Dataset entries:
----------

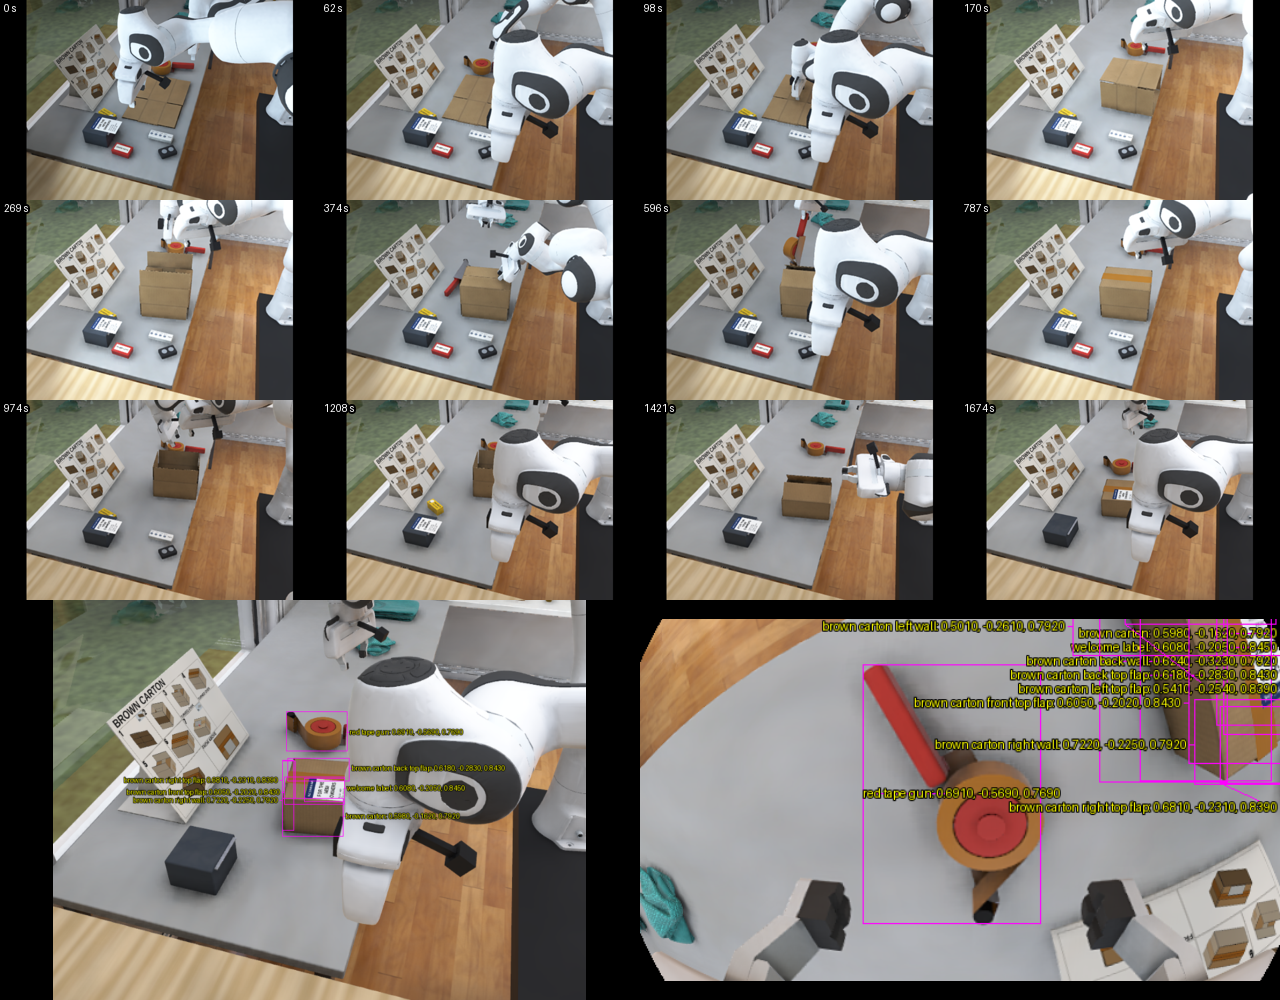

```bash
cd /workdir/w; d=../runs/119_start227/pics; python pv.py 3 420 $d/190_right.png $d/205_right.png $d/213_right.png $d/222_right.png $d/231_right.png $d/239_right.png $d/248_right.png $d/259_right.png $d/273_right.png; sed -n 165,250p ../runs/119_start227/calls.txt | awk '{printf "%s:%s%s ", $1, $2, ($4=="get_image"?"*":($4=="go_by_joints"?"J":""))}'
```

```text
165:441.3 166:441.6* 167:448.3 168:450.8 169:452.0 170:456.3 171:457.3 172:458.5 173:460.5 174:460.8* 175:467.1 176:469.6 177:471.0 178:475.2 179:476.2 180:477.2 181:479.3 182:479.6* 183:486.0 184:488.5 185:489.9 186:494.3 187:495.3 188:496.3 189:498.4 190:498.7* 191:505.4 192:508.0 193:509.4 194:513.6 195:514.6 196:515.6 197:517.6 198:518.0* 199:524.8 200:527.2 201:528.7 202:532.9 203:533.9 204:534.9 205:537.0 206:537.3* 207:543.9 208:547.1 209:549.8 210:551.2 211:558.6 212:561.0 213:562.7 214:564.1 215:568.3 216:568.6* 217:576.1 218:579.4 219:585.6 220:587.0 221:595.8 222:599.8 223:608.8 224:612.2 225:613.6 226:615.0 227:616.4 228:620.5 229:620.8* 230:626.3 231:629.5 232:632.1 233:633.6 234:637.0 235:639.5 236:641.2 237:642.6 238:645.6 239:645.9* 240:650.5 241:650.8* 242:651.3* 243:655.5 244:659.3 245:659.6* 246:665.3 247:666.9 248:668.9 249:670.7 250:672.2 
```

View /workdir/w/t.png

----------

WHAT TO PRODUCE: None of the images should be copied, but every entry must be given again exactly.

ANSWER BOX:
```bash
cd /workdir/w; d=../runs/119_start227/pics; python pv.py 3 420 $d/190_right.png $d/205_right.png $d/213_right.png $d/222_right.png $d/231_right.png $d/239_right.png $d/248_right.png $d/259_right.png $d/273_right.png; sed -n 165,250p ../runs/119_start227/calls.txt | awk '{printf "%s:%s%s ", $1, $2, ($4=="get_image"?"*":($4=="go_by_joints"?"J":""))}'
```

```text
165:441.3 166:441.6* 167:448.3 168:450.8 169:452.0 170:456.3 171:457.3 172:458.5 173:460.5 174:460.8* 175:467.1 176:469.6 177:471.0 178:475.2 179:476.2 180:477.2 181:479.3 182:479.6* 183:486.0 184:488.5 185:489.9 186:494.3 187:495.3 188:496.3 189:498.4 190:498.7* 191:505.4 192:508.0 193:509.4 194:513.6 195:514.6 196:515.6 197:517.6 198:518.0* 199:524.8 200:527.2 201:528.7 202:532.9 203:533.9 204:534.9 205:537.0 206:537.3* 207:543.9 208:547.1 209:549.8 210:551.2 211:558.6 212:561.0 213:562.7 214:564.1 215:568.3 216:568.6* 217:576.1 218:579.4 219:585.6 220:587.0 221:595.8 222:599.8 223:608.8 224:612.2 225:613.6 226:615.0 227:616.4 228:620.5 229:620.8* 230:626.3 231:629.5 232:632.1 233:633.6 234:637.0 235:639.5 236:641.2 237:642.6 238:645.6 239:645.9* 240:650.5 241:650.8* 242:651.3* 243:655.5 244:659.3 245:659.6* 246:665.3 247:666.9 248:668.9 249:670.7 250:672.2 
```

View /workdir/w/t.png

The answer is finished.